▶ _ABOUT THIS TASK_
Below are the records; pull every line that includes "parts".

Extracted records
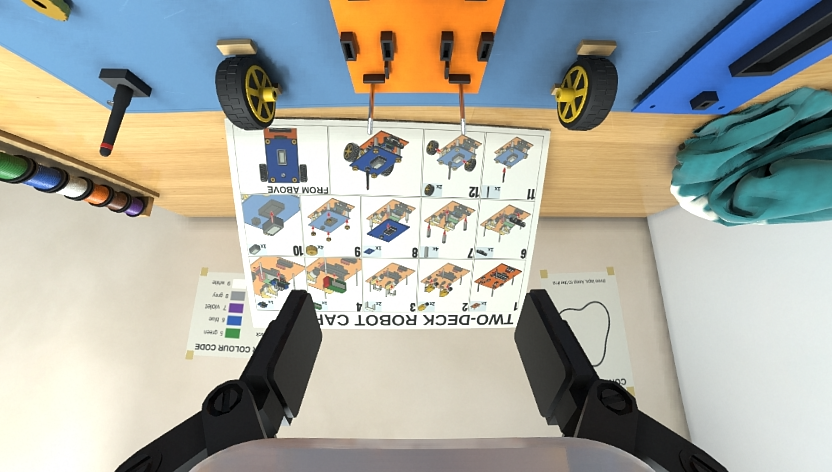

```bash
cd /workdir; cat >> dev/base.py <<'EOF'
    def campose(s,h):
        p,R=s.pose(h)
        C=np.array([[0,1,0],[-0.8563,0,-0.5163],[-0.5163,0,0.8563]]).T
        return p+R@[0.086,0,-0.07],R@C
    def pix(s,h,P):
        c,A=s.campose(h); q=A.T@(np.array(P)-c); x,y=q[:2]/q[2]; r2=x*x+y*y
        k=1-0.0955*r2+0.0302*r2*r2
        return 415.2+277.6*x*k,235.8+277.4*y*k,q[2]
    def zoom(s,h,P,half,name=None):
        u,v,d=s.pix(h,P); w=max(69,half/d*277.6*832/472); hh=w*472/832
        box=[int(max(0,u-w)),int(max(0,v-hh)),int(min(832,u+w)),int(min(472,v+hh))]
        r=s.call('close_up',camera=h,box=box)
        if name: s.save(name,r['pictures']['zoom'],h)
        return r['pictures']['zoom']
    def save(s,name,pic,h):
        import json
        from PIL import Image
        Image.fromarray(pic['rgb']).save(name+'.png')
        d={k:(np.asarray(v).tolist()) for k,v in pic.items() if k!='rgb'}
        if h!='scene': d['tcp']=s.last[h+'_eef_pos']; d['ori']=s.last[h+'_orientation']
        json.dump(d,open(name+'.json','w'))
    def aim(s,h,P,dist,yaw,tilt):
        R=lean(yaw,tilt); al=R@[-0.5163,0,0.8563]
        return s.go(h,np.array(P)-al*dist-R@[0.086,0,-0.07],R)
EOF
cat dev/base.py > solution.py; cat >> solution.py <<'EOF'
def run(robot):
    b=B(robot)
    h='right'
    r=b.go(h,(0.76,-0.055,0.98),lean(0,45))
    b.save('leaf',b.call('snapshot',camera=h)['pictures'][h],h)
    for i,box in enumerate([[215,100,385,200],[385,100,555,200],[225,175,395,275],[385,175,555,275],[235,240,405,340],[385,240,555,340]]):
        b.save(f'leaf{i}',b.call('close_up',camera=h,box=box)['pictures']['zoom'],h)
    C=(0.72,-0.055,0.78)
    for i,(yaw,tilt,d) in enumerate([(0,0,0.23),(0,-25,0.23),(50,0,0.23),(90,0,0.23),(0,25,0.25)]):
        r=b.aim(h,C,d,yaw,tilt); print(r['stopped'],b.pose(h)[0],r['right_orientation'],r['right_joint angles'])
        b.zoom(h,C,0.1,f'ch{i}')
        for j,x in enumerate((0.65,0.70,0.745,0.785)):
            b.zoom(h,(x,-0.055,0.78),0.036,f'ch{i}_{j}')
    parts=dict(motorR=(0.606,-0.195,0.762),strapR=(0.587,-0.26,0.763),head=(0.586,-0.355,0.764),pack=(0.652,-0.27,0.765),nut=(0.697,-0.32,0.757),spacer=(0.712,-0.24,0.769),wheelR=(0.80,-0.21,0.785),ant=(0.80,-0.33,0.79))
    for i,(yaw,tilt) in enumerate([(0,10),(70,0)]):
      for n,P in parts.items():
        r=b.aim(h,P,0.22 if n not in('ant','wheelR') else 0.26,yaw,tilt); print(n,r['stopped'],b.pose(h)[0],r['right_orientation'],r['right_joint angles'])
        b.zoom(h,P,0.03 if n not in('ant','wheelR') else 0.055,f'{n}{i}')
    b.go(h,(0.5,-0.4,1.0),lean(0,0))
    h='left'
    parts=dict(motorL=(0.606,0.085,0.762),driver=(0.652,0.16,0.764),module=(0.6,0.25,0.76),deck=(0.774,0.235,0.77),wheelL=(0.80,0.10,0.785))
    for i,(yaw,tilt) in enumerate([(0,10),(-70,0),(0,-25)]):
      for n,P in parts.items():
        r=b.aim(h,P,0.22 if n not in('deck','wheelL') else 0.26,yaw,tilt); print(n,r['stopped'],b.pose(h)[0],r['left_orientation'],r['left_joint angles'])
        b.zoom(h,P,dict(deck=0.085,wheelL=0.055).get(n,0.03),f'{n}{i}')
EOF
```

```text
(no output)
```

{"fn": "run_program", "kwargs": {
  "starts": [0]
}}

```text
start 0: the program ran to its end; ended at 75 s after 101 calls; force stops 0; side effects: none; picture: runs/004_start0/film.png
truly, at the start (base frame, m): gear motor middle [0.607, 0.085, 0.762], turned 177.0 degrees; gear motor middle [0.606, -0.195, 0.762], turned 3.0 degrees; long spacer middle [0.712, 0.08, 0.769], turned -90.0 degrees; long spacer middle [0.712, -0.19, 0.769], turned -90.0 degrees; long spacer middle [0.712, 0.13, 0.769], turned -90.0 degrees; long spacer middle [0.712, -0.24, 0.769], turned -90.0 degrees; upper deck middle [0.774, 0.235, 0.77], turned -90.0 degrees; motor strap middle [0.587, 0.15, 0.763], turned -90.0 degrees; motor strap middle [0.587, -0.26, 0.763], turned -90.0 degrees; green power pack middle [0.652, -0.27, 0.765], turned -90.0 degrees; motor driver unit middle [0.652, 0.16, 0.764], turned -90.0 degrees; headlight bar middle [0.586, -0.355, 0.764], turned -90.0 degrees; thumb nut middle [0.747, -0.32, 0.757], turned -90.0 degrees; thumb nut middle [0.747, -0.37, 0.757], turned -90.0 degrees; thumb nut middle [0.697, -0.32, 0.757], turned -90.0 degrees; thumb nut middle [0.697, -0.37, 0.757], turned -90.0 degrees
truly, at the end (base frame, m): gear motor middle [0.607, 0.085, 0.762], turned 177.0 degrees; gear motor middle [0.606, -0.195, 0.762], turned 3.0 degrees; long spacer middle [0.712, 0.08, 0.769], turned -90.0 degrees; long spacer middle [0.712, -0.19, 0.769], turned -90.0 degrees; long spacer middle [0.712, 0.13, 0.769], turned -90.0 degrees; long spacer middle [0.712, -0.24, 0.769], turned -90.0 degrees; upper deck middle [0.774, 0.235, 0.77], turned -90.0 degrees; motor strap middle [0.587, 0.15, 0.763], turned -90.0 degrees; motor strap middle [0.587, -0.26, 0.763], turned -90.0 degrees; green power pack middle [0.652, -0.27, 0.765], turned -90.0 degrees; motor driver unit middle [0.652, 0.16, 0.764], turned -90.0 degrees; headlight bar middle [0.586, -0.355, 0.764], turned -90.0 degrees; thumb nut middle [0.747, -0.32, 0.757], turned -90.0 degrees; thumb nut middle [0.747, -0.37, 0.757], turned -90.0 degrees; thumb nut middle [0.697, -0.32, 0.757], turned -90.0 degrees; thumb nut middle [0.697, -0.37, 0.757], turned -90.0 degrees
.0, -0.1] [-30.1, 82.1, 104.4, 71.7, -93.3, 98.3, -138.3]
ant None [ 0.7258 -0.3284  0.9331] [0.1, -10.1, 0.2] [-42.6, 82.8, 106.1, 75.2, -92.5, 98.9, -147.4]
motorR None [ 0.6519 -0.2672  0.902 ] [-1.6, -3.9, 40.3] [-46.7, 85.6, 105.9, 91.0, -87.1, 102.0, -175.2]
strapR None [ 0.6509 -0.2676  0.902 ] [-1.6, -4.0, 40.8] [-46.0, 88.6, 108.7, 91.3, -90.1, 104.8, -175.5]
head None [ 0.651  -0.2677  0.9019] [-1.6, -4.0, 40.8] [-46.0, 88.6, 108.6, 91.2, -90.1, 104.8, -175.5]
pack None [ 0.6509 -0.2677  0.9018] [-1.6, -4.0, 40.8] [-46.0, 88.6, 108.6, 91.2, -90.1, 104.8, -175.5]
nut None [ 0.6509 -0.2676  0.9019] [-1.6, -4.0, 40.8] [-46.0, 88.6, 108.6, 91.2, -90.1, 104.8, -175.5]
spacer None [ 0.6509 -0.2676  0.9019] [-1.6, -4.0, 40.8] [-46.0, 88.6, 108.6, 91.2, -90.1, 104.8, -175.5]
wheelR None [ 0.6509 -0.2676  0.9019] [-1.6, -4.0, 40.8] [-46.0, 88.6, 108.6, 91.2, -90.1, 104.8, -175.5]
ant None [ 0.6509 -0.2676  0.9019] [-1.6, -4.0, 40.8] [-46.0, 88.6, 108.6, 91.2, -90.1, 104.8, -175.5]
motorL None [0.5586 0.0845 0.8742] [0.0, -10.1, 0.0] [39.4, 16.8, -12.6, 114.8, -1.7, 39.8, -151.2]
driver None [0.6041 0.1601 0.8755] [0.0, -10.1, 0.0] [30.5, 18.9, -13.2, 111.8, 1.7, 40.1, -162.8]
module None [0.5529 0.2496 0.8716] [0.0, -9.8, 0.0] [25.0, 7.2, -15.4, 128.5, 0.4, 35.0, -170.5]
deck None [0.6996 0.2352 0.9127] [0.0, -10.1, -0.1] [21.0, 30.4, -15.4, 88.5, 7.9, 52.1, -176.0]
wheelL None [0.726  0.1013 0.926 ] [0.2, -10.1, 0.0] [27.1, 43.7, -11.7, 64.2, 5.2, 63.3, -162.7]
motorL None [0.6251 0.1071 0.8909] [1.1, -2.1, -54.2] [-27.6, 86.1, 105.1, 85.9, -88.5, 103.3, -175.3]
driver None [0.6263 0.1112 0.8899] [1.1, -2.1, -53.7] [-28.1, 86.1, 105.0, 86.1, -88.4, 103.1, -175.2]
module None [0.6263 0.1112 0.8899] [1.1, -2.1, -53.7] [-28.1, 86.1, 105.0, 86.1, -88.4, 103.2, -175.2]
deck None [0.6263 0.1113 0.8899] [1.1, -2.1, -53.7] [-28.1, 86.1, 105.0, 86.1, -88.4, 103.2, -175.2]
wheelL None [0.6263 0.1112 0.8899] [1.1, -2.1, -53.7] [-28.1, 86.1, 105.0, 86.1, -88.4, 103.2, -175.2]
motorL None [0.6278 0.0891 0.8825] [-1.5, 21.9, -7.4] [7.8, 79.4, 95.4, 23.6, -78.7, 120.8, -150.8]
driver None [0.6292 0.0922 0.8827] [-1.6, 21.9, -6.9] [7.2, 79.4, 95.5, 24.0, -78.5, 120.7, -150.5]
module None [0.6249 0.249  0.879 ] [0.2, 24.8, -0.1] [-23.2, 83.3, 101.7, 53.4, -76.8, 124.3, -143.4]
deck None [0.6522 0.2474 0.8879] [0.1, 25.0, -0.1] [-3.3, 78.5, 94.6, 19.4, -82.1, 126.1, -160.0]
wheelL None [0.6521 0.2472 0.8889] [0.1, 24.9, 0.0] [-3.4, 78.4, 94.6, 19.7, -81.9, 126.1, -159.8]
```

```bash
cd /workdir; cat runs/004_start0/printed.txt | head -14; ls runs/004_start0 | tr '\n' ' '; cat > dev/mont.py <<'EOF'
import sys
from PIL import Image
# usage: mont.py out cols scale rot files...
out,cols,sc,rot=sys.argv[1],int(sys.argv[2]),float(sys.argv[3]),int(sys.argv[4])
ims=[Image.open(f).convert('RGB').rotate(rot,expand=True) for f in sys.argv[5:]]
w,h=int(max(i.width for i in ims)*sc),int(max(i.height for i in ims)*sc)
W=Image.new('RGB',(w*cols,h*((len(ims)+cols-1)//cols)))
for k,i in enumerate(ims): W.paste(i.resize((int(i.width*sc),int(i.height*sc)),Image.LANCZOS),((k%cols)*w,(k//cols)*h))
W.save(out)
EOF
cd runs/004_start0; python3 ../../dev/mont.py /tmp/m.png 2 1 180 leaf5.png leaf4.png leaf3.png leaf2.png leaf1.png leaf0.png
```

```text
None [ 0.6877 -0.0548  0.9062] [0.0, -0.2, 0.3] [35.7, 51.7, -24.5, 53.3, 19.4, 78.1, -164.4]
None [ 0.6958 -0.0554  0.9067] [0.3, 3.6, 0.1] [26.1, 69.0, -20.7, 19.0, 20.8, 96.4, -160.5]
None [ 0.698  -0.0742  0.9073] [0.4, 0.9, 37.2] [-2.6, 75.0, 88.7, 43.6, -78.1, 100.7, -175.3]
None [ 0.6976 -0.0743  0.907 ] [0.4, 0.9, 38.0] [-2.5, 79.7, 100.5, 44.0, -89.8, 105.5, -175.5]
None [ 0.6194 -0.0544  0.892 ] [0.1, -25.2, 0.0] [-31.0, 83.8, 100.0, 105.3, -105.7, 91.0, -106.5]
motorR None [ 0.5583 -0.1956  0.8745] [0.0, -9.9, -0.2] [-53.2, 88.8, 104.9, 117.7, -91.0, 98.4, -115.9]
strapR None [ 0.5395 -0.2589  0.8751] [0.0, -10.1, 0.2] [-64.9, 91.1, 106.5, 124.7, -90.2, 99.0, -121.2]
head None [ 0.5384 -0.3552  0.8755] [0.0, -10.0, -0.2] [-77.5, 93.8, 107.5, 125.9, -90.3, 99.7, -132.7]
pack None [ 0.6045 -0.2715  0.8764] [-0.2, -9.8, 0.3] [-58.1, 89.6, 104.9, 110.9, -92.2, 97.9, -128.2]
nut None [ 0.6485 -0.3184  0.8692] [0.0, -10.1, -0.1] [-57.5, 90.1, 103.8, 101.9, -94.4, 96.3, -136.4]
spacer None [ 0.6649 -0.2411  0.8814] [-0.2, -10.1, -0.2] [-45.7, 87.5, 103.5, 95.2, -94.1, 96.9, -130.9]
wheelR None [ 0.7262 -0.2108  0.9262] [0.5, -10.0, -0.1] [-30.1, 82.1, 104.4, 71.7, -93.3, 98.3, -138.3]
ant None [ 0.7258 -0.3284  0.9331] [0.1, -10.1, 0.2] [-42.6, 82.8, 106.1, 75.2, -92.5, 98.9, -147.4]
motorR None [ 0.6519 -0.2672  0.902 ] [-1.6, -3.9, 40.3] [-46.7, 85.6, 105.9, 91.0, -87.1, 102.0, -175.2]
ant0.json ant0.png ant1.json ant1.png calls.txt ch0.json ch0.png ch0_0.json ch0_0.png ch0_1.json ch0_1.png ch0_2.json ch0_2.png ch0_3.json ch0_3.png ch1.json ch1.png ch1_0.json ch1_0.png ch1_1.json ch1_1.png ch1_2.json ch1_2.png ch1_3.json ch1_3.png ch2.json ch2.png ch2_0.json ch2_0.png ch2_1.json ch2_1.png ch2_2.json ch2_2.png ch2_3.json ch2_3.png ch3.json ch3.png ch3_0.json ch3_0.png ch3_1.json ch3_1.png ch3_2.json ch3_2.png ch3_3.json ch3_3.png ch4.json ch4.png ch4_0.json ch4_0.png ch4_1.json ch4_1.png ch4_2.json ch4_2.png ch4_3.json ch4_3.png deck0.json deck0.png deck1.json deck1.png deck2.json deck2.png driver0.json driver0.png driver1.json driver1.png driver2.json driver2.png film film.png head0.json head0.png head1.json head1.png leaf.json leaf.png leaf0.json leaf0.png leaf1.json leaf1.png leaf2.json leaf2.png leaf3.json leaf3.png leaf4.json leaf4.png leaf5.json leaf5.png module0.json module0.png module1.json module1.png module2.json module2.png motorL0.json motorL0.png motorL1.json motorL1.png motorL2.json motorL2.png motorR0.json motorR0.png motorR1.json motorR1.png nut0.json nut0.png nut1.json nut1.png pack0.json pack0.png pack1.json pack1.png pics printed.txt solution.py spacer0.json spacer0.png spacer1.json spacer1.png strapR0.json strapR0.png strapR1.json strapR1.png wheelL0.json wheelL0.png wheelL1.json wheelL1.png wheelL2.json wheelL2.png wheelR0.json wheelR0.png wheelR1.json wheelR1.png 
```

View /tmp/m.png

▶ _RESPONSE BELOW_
    parts=dict(motorR=(0.606,-0.195,0.762),strapR=(0.587,-0.26,0.763),head=(0.586,-0.355,0.764),pack=(0.652,-0.27,0.765),nut=(0.697,-0.32,0.757),spacer=(0.712,-0.24,0.769),wheelR=(0.80,-0.21,0.785),ant=(0.80,-0.33,0.79))
      for n,P in parts.items():
    parts=dict(motorL=(0.606,0.085,0.762),driver=(0.652,0.16,0.764),module=(0.6,0.25,0.76),deck=(0.774,0.235,0.77),wheelL=(0.80,0.10,0.785))
      for n,P in parts.items():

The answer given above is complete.